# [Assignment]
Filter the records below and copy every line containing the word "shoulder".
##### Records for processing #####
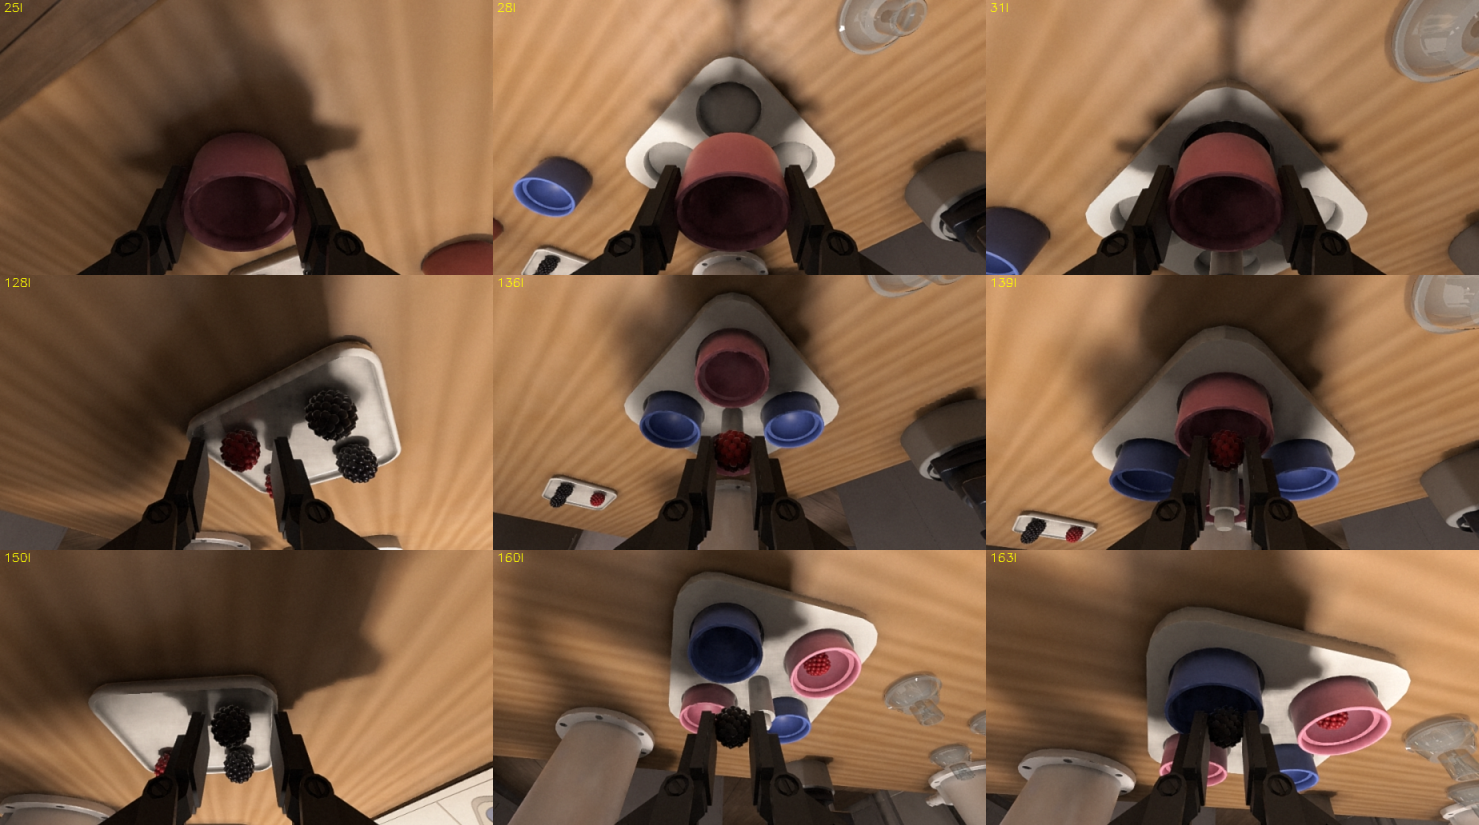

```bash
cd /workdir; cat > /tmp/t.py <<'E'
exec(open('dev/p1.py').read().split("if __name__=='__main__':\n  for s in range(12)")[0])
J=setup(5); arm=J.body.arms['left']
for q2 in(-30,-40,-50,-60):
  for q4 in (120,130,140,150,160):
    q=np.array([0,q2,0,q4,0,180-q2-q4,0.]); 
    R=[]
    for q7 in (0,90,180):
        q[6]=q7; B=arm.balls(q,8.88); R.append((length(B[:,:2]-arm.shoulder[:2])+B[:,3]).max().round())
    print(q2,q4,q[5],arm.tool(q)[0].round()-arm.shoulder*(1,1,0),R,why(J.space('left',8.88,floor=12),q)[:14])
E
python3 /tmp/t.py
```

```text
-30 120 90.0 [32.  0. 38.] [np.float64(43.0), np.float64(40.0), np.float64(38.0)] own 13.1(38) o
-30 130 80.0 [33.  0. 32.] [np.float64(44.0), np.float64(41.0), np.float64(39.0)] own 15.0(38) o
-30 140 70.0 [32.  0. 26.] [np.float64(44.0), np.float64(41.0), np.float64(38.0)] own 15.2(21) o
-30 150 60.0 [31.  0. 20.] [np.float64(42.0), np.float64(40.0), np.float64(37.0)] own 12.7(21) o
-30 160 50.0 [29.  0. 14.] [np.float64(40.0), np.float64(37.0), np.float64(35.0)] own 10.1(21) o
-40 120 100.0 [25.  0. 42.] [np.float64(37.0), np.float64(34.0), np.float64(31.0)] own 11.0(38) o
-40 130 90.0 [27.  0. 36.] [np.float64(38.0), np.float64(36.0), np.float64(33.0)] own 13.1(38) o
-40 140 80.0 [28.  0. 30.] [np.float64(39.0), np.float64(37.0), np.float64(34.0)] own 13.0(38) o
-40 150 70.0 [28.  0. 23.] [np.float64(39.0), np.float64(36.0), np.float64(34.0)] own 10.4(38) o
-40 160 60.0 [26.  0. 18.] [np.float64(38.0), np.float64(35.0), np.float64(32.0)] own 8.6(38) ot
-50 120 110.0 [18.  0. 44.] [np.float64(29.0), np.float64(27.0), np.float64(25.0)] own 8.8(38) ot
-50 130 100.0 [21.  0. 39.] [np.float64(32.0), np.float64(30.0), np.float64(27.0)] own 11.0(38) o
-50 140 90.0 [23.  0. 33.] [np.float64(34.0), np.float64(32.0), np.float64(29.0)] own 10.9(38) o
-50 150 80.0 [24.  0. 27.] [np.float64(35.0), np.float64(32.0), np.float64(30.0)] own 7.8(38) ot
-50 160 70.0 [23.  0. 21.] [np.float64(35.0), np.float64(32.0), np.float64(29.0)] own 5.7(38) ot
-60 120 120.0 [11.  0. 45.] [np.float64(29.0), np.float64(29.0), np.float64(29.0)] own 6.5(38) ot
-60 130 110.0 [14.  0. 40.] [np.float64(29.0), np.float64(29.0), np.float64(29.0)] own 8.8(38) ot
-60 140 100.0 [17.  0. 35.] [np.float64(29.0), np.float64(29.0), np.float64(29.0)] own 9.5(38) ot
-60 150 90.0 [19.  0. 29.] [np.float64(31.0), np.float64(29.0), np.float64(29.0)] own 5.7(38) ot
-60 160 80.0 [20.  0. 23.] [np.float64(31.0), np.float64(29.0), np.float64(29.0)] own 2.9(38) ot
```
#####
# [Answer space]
        q[6]=q7; B=arm.balls(q,8.88); R.append((length(B[:,:2]-arm.shoulder[:2])+B[:,3]).max().round())
    print(q2,q4,q[5],arm.tool(q)[0].round()-arm.shoulder*(1,1,0),R,why(J.space('left',8.88,floor=12),q)[:14])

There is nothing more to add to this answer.